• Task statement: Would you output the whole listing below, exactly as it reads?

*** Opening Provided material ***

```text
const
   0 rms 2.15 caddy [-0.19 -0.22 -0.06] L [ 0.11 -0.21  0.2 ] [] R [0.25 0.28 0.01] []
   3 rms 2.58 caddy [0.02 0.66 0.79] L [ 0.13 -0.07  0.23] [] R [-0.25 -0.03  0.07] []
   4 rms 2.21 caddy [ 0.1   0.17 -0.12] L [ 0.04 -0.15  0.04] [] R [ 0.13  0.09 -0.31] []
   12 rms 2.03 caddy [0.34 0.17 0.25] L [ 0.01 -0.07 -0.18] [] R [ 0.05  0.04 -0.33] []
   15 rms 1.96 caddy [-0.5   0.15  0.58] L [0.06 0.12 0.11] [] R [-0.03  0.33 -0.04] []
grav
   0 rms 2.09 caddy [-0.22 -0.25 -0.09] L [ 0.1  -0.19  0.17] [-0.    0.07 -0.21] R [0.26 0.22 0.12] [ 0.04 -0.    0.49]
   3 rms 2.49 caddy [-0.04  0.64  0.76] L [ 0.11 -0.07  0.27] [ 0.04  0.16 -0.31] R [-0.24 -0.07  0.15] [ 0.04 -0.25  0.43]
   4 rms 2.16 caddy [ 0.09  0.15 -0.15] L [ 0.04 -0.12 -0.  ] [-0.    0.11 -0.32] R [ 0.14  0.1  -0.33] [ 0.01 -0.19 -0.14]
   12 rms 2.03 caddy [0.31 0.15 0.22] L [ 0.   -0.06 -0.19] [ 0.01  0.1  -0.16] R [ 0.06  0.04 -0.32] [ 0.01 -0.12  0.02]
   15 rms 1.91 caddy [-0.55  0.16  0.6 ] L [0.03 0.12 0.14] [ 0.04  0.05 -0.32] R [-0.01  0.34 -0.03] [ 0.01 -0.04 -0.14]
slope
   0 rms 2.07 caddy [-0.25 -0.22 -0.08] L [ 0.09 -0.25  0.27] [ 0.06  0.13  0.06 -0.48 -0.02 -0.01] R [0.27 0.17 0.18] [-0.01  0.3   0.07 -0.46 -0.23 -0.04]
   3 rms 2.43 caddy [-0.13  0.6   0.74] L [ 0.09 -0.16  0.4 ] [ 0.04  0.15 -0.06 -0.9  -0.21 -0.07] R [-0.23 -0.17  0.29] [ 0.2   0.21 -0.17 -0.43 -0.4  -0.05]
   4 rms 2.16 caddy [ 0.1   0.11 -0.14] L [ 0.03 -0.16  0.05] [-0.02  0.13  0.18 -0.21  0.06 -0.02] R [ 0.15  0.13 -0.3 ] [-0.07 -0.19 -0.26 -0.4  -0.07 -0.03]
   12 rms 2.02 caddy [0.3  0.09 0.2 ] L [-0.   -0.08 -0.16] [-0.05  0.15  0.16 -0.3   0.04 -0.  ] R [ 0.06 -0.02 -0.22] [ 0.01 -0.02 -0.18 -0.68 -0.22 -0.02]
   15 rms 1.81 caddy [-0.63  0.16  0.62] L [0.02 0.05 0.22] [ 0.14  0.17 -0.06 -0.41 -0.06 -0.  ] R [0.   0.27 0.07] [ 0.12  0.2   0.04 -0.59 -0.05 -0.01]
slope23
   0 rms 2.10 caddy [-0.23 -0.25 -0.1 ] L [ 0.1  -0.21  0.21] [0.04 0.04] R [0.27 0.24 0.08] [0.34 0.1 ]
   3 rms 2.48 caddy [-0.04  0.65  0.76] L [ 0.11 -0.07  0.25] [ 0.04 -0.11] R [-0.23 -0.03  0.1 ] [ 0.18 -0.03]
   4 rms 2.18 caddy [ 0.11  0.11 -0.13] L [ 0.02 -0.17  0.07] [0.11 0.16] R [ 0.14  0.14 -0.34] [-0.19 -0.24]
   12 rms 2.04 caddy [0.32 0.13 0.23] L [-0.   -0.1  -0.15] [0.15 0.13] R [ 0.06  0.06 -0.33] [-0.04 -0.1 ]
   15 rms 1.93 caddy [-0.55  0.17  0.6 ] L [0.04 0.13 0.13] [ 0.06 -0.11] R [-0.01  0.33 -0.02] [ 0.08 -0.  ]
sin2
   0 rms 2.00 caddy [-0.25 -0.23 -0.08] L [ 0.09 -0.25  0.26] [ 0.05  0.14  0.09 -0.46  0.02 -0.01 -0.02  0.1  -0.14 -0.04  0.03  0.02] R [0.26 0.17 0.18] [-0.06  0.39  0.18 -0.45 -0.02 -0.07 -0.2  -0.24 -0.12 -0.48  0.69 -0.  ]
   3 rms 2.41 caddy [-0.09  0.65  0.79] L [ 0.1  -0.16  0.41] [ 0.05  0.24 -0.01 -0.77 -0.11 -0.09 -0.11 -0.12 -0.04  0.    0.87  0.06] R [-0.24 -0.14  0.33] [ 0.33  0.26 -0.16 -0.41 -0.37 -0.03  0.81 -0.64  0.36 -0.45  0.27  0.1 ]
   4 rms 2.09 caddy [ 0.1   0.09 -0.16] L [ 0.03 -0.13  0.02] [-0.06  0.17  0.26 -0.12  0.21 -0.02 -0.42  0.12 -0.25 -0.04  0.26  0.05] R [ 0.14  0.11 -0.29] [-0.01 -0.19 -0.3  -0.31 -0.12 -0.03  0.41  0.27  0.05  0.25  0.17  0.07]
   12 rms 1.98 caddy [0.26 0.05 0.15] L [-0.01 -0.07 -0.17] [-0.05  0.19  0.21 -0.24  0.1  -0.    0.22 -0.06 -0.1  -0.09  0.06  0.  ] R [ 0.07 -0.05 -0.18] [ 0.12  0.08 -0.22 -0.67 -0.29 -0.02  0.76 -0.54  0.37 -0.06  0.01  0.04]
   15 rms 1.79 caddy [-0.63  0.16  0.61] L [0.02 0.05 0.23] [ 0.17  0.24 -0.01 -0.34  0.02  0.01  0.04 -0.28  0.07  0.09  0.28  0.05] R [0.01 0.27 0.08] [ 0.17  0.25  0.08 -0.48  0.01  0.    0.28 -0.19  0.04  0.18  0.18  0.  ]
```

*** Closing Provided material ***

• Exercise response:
```text
const
   0 rms 2.15 caddy [-0.19 -0.22 -0.06] L [ 0.11 -0.21  0.2 ] [] R [0.25 0.28 0.01] []
   3 rms 2.58 caddy [0.02 0.66 0.79] L [ 0.13 -0.07  0.23] [] R [-0.25 -0.03  0.07] []
   4 rms 2.21 caddy [ 0.1   0.17 -0.12] L [ 0.04 -0.15  0.04] [] R [ 0.13  0.09 -0.31] []
   12 rms 2.03 caddy [0.34 0.17 0.25] L [ 0.01 -0.07 -0.18] [] R [ 0.05  0.04 -0.33] []
   15 rms 1.96 caddy [-0.5   0.15  0.58] L [0.06 0.12 0.11] [] R [-0.03  0.33 -0.04] []
grav
   0 rms 2.09 caddy [-0.22 -0.25 -0.09] L [ 0.1  -0.19  0.17] [-0.    0.07 -0.21] R [0.26 0.22 0.12] [ 0.04 -0.    0.49]
   3 rms 2.49 caddy [-0.04  0.64  0.76] L [ 0.11 -0.07  0.27] [ 0.04  0.16 -0.31] R [-0.24 -0.07  0.15] [ 0.04 -0.25  0.43]
   4 rms 2.16 caddy [ 0.09  0.15 -0.15] L [ 0.04 -0.12 -0.  ] [-0.    0.11 -0.32] R [ 0.14  0.1  -0.33] [ 0.01 -0.19 -0.14]
   12 rms 2.03 caddy [0.31 0.15 0.22] L [ 0.   -0.06 -0.19] [ 0.01  0.1  -0.16] R [ 0.06  0.04 -0.32] [ 0.01 -0.12  0.02]
   15 rms 1.91 caddy [-0.55  0.16  0.6 ] L [0.03 0.12 0.14] [ 0.04  0.05 -0.32] R [-0.01  0.34 -0.03] [ 0.01 -0.04 -0.14]
slope
   0 rms 2.07 caddy [-0.25 -0.22 -0.08] L [ 0.09 -0.25  0.27] [ 0.06  0.13  0.06 -0.48 -0.02 -0.01] R [0.27 0.17 0.18] [-0.01  0.3   0.07 -0.46 -0.23 -0.04]
   3 rms 2.43 caddy [-0.13  0.6   0.74] L [ 0.09 -0.16  0.4 ] [ 0.04  0.15 -0.06 -0.9  -0.21 -0.07] R [-0.23 -0.17  0.29] [ 0.2   0.21 -0.17 -0.43 -0.4  -0.05]
   4 rms 2.16 caddy [ 0.1   0.11 -0.14] L [ 0.03 -0.16  0.05] [-0.02  0.13  0.18 -0.21  0.06 -0.02] R [ 0.15  0.13 -0.3 ] [-0.07 -0.19 -0.26 -0.4  -0.07 -0.03]
   12 rms 2.02 caddy [0.3  0.09 0.2 ] L [-0.   -0.08 -0.16] [-0.05  0.15  0.16 -0.3   0.04 -0.  ] R [ 0.06 -0.02 -0.22] [ 0.01 -0.02 -0.18 -0.68 -0.22 -0.02]
   15 rms 1.81 caddy [-0.63  0.16  0.62] L [0.02 0.05 0.22] [ 0.14  0.17 -0.06 -0.41 -0.06 -0.  ] R [0.   0.27 0.07] [ 0.12  0.2   0.04 -0.59 -0.05 -0.01]
slope23
   0 rms 2.10 caddy [-0.23 -0.25 -0.1 ] L [ 0.1  -0.21  0.21] [0.04 0.04] R [0.27 0.24 0.08] [0.34 0.1 ]
   3 rms 2.48 caddy [-0.04  0.65  0.76] L [ 0.11 -0.07  0.25] [ 0.04 -0.11] R [-0.23 -0.03  0.1 ] [ 0.18 -0.03]
   4 rms 2.18 caddy [ 0.11  0.11 -0.13] L [ 0.02 -0.17  0.07] [0.11 0.16] R [ 0.14  0.14 -0.34] [-0.19 -0.24]
   12 rms 2.04 caddy [0.32 0.13 0.23] L [-0.   -0.1  -0.15] [0.15 0.13] R [ 0.06  0.06 -0.33] [-0.04 -0.1 ]
   15 rms 1.93 caddy [-0.55  0.17  0.6 ] L [0.04 0.13 0.13] [ 0.06 -0.11] R [-0.01  0.33 -0.02] [ 0.08 -0.  ]
sin2
   0 rms 2.00 caddy [-0.25 -0.23 -0.08] L [ 0.09 -0.25  0.26] [ 0.05  0.14  0.09 -0.46  0.02 -0.01 -0.02  0.1  -0.14 -0.04  0.03  0.02] R [0.26 0.17 0.18] [-0.06  0.39  0.18 -0.45 -0.02 -0.07 -0.2  -0.24 -0.12 -0.48  0.69 -0.  ]
   3 rms 2.41 caddy [-0.09  0.65  0.79] L [ 0.1  -0.16  0.41] [ 0.05  0.24 -0.01 -0.77 -0.11 -0.09 -0.11 -0.12 -0.04  0.    0.87  0.06] R [-0.24 -0.14  0.33] [ 0.33  0.26 -0.16 -0.41 -0.37 -0.03  0.81 -0.64  0.36 -0.45  0.27  0.1 ]
   4 rms 2.09 caddy [ 0.1   0.09 -0.16] L [ 0.03 -0.13  0.02] [-0.06  0.17  0.26 -0.12  0.21 -0.02 -0.42  0.12 -0.25 -0.04  0.26  0.05] R [ 0.14  0.11 -0.29] [-0.01 -0.19 -0.3  -0.31 -0.12 -0.03  0.41  0.27  0.05  0.25  0.17  0.07]
   12 rms 1.98 caddy [0.26 0.05 0.15] L [-0.01 -0.07 -0.17] [-0.05  0.19  0.21 -0.24  0.1  -0.    0.22 -0.06 -0.1  -0.09  0.06  0.  ] R [ 0.07 -0.05 -0.18] [ 0.12  0.08 -0.22 -0.67 -0.29 -0.02  0.76 -0.54  0.37 -0.06  0.01  0.04]
   15 rms 1.79 caddy [-0.63  0.16  0.61] L [0.02 0.05 0.23] [ 0.17  0.24 -0.01 -0.34  0.02  0.01  0.04 -0.28  0.07  0.09  0.28  0.05] R [0.01 0.27 0.08] [ 0.17  0.25  0.08 -0.48  0.01  0.    0.28 -0.19  0.04  0.18  0.18  0.  ]
```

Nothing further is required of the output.